* Disappearance of network PHYs
@ 2026-03-11 15:34 Vladimir Oltean
2026-03-11 15:55 ` Maxime Chevallier
0 siblings, 1 reply; 5+ messages in thread
From: Vladimir Oltean @ 2026-03-11 15:34 UTC (permalink / raw)
To: Heiner Kallweit, Andrew Lunn, Russell King
Cc: Wei Fang, Maxime Chevallier, netdev
Hi,
This is a follow-up from this thread:
https://lore.kernel.org/netdev/PAXPR04MB8510CB77C95D4D044FE62C64889BA@PAXPR04MB8510.eurprd04.prod.outlook.com/
I picked up from where Russell, Maxime and Wei left the discussion more
than 1 month ago, and quickly prototyped patches that would mechanically
remove the kernel crashes caused by invalid phydev dereferences from the
MAC driver of phylib/phylink, when the phydev goes away.
(far from perfect, may still have deadlocks or lockdep splats) PoC patches at:
https://github.com/vladimiroltean/linux/tree/phy-remove
I ran out of steam because I'm not really sure what we want given what's
possible, and I don't want the effort/discussion to completely die away,
so I'm asking the PHY maintainers and other interested people for advice,
while explaining what I found to be (not) possible.
Mechanically, what happens now in my branch, with a disappeared phydev but
there's nothing that can crash the kernel, is that the netdev carrier state is
in holdover mode. Meaning: if the link was up before, it still is up; if it was
down, it still is down. Furthermore, traffic still works if it worked
before. This is because the PHY is not an active component to the data
path (I am excluding things such as PHY timestamping), and I've patched the
state machine to preserve the last state and do no further work.
However, if I stop and start again a disappeared phydev, phy_start()
leaves it in the PHY_DOWN state, to avoid some WARN_ON()s. This is
admittedly inconsistent.
This serves as an illustration of the most complicated part of surviving
the loss of one of your providers - what to do afterwards? The MAC driver
may have done stateful stuff with the PHY prior to it going away.

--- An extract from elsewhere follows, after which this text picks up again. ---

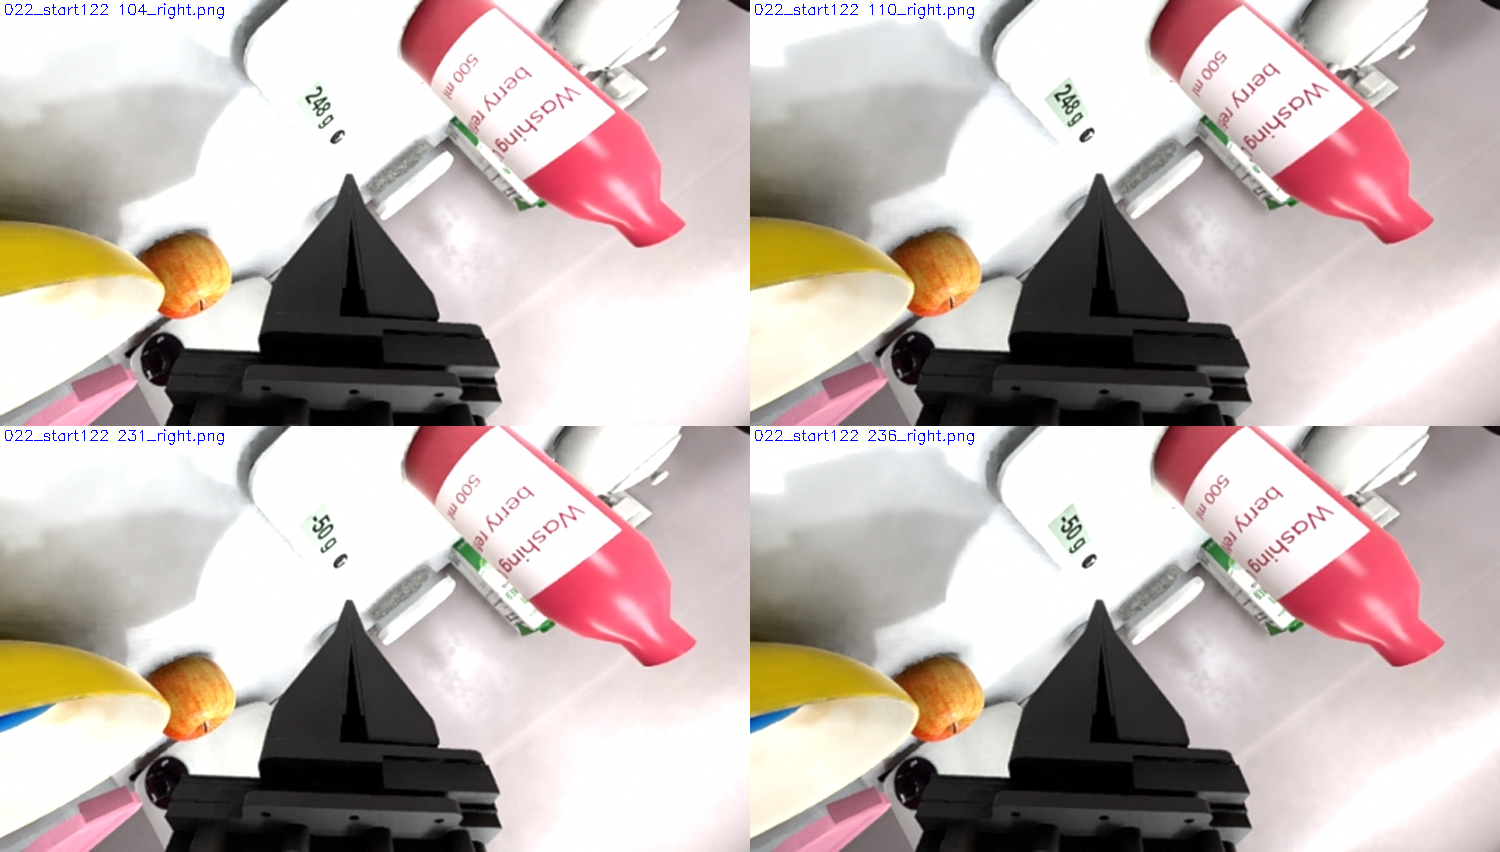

The netdev->phydev pointer persists, but even if the phydev later comes
back - it's no longer the same phydev and those operations need to be
repeated. But how to repeat those operations, when
(1) no one kept track of them
(2) the netdev->phydev that the MAC is holding on to is not the same as
the new phydev that gets created on rebind
So even if the netdev->phydev pointer lingers on, it is effectively junk and in
everyone's best interest that the MAC driver gets rid of it ASAP. And then do
what?
There are 2 distinct cases to think about:
1. MAC driver connects to the PHY at ndo_open() and disconnects at ndo_stop().
I can see something like a forced admin down from the kernel (somehow).
2. MAC driver connects to the PHY at probe() and disconnects at remove().
I don't see how these can survive the loss of netdev->phydev in a meaningful
way (meaning: have a way to recover when it comes back).
Actually DSA belongs to case 2, which complicates the discussion, since it is
one of the reasons we don't consider device links as good.
However, I must point this out. Device links provide a very reasonable and clean
answer to what should the MAC driver do when its PHY goes away. Unbinding the
MAC makes sure that none of its internal assumptions about PHY state will be
violated when the PHY later binds back, and it doesn't require complex tracking
either. It also scales to multiple (and different kinds of) providers, which
can also go away, in much the same way.
Sure, I don't like the side effects of that answer when applied to DSA either,
but maybe that's something we can work on, while not fully rejecting it.
Some ideas, mostly listed as conversation starters:
- Modify DSA to connect to the PHY at ndo_open() time.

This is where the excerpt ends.